Фаррелл Пермали тут ухнул, совсем как брат его, и говорит:
– Вон они какие!
Я поглядела на северо-запад и вижу: на гребень два всадника выезжают. За ними привязанный идет Малыш-Черныш без ездока. Счастливчик Нед Пеппер тут в ход свою трубу пустил, но я их разглядела и без такой подмоги. Выехав на гребень, они остановились, повернулись к нам, и Кочет выстрелил из пистолета в воздух. Дымок из дула я увидела, не успел звук долететь. Счастливчик Нед Пеппер свой револьвер вынул и выстрелил в ответ. После чего Кочет с Лабёфом скрылись за гребнем. А следом и Малыш-Черныш.
По-моему, у меня вот до этого самого мига не откладывалось, в каком я оказалась положении. Я и не думала, что Кочет или Лабёф так легко уступят бандитам. Представляла себе, как они подкрадутся по кустам и нападут на эту шайку, пока она ничего не соображает, или же пойдут на какую-нибудь хитрую уловку, как сыщики обычно делают, чтоб бандитов приструнить. А они – уехали! Следопыты меня бросили! Я совсем упала духом и впервые испугалась за свою жизнь. И рассудком вся переполошилась.
Кого тут винить? Помощника судебного исполнителя Кочета Когбёрна!Пьяный дурень и пустозвон обсчитался на четыре мили и привел нас прямо к лежбищу бандитов. Вот так сыщик! Да, а когда в другой раз выпивал, зарядил мне револьвер плохими капсюлями, и тот меня подвел в минуту нужды. Но мало того: теперь он меня вообще бросил в этой жуткой глухомани на милость банды головорезов, которым и на кровь собственного сотоварища-то наплевать, что уж там говорить про жизнь беззащитной и нежеланной отроковицы! Вот это в Форт-Смите считают закалкой? У нас в округе Йелл это зовется иначе!

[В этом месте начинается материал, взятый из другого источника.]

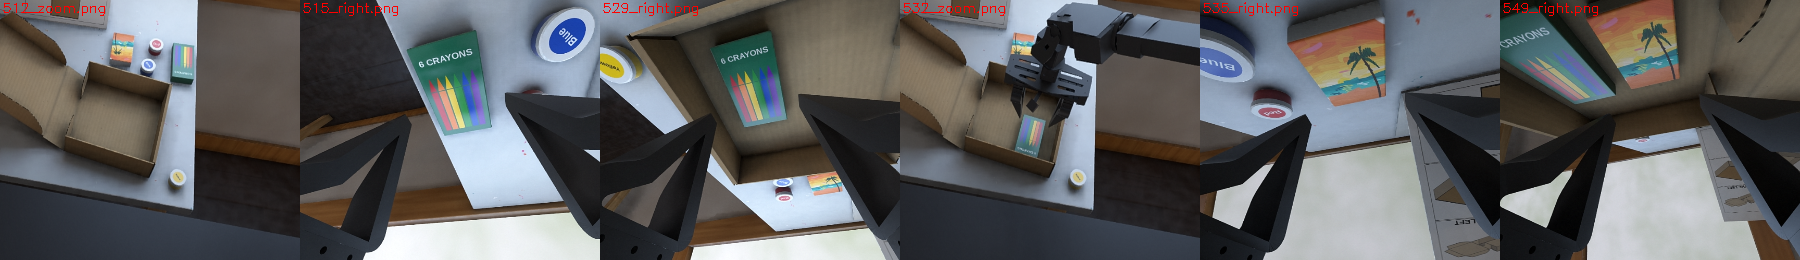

Счастливчик Нед Пеппер заорал Настоящему Чумазому Бобу и Хэролду Пермали, чтобы бросали свой пост и возвращались в лагерь. Оседлали и приготовили четырех лошадей. Счастливчик Нед их осмотрел, потом глянул на лишнее седло – оно лежало на земле. Старое, но красивое, плющеным серебром отделано.
Говорит:
– Это седло Боба.
А Том Чейни ему:
– Мы лошадь Боба и потеряли.
– Это ты ее потерял, – говорит бандитский главарь. – Расседлывай эту серую и седлай ее Бобу.
– На серой я езжу, – отвечает Чейни.
– У меня на тебя другие виды.
Чейни взялся расседлывать серую. И спрашивает:
– Я вторым за Бобом поеду?
– Нет, слишком риск велик для двоих на одной лошади, если дело дойдет до погони. Доедем до Ма, я за тобой пришлю Кэрролла со свежей лошадью. Я хочу, чтоб ты тут остался ждать с девчонкой. Уедешь отсюда еще до темна. Мы едем на «Старое место», там и встретимся.
– А мне так не нравится, – заявляет Чейни. – Давай, Нед, я с тобой поеду, лишь бы отсюда убраться.
– Нет.
– Сюда исполнители эти придут.
– Они прикинут, что мы все уехали.
Я говорю:
– Я тут одна с Томом Чейни не останусь.
А Счастливчик Нед Пеппер мне отвечает:
– Только так будет, как я сказал.
– Он меня убьет, – говорю я. – Сами же слышали, грозился. Моего отца убил, а теперь вы ему дадите убить и меня.
– Ничего подобного он не сделает, – отвечает главарь бандитов. – Том, знаешь переправу у Кипарисовой развилки, рядом с бревенчатым молитвенным домом?
– Знаю это место.
– Отвезешь девчонку туда и оставишь. – Потом мне: – Переночуешь в молитвенном доме. Там в двух милях выше по ручью живет один болван, Флэнаган зовут. У него есть мул, и он тебя до Макалестера проводит. Он не говорит и не слышит, зато умеет читать. Писать обучена?
– Да, – отвечаю. – Отпустите меня сейчас пешком. Я сама выберусь.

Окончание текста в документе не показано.